Dribbling…

It happened again!

I’ve checked my visage and there is absolutely nothing missing, no nick, no snag, no lost jig saw part…

No piercings even!

Yet somehow my anatomy lets me down just as I’m dashing off somewhere.

I dutifully freshen my breath so I am pleasant to stand next to and there it is.

The toothpaste drool straight down my pretty red jumper (sweater for my American readers).

No disguising it by wearing a jacket all during the meeting, besides, what’s the point of wearing my pretty red jumper underneath something?

My mother was right!

“Always put a towel around your neck while brushing your teeth Vivienne,” then she’d rub furiously at the droplets of toothpaste on my shirt, which was white, and my tie, which was striped.  I was oblivious to her ministrations, the damage didn’t show at all to a fashion ingenue of eight.

That I remember her words now, lots and lots of years later, is an indication that I had heard her but did not listen.

That I am standing surveying the steadily drying trail of pepperminty drool imprinting on my pretty red sweater is evidence that I also did not act on her directive.

She, as all mothers before and after her, knew something I didn’t about one of the genes she had haplessly bequeathed me.

A furious rubbing of the damned spot is futile.  The wetter it becomes, the more froth is generated.

However, hope springs eternal especially when it’s in a wild frenzy to be somewhere and the pretty red wooly is a wardrobe must.

The water dilution works its treachery and the white dribbles subside.  I slip on my jacket imagining that this time, when it dries, the pretty red wool will prevail.

With a wet chest I feel like a new lactating Mum who hasn’t discovered nursing pads yet, but I am confident that the dousing worked its magic this time.

At the last minute I grab an all encompassing scarf to loop and drape casually around my lovely throat and leave it hanging in soft folds over my jacket.
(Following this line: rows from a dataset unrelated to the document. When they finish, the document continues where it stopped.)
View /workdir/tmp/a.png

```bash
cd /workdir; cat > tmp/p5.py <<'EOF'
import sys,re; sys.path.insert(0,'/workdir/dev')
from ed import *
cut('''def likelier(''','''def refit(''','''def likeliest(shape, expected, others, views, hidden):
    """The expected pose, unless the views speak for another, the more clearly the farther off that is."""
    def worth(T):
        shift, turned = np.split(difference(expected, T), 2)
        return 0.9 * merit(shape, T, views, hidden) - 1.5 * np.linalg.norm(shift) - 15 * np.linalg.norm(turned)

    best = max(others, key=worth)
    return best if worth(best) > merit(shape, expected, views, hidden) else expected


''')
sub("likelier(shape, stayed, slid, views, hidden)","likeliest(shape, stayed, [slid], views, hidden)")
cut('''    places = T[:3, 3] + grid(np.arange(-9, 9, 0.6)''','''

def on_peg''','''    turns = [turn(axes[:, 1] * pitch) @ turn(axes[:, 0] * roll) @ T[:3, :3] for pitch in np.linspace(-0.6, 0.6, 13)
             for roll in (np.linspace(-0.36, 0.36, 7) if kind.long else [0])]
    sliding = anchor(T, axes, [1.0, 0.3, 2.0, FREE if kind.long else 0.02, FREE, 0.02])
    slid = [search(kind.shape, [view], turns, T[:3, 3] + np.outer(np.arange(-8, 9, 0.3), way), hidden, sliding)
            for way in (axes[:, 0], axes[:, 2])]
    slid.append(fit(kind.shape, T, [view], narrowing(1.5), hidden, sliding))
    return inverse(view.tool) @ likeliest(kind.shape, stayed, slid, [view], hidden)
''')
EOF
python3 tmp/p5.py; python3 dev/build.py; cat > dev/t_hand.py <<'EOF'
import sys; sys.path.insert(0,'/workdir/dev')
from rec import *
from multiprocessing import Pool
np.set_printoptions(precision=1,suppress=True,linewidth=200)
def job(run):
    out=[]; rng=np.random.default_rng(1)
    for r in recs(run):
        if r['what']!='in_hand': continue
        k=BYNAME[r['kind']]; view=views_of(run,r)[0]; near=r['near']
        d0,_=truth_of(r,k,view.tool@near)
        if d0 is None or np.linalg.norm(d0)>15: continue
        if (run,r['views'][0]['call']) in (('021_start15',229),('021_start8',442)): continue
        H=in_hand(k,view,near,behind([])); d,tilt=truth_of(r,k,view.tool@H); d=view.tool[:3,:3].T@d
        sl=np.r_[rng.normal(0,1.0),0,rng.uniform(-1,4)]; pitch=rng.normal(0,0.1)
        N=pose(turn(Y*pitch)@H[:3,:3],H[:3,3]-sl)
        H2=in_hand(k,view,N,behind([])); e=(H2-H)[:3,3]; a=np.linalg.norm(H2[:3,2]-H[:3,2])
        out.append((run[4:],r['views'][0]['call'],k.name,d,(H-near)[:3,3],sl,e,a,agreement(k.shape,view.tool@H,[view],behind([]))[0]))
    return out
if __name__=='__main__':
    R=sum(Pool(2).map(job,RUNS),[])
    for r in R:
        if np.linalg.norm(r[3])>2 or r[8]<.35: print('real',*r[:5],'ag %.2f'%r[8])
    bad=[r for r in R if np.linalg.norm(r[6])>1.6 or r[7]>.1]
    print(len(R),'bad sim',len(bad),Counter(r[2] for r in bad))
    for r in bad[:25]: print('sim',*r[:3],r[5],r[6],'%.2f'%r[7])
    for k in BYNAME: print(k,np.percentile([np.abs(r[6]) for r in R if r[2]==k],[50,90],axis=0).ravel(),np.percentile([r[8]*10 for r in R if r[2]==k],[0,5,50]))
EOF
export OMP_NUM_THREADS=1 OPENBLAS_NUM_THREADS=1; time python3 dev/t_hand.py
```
When I arrive I remove my jacket in the hallway where thankfully there is a mirror.  I discreetly check my front before entering the room.

There it is, a white swath wending its startlingly bright little way towards my naval.

I envelope myself with the scarf.

“I know,” I say to my Mum in my head,

“toothpaste is impossible to spot remove.”

Your day will come pretty red jumper but not before a trip to the washing machine.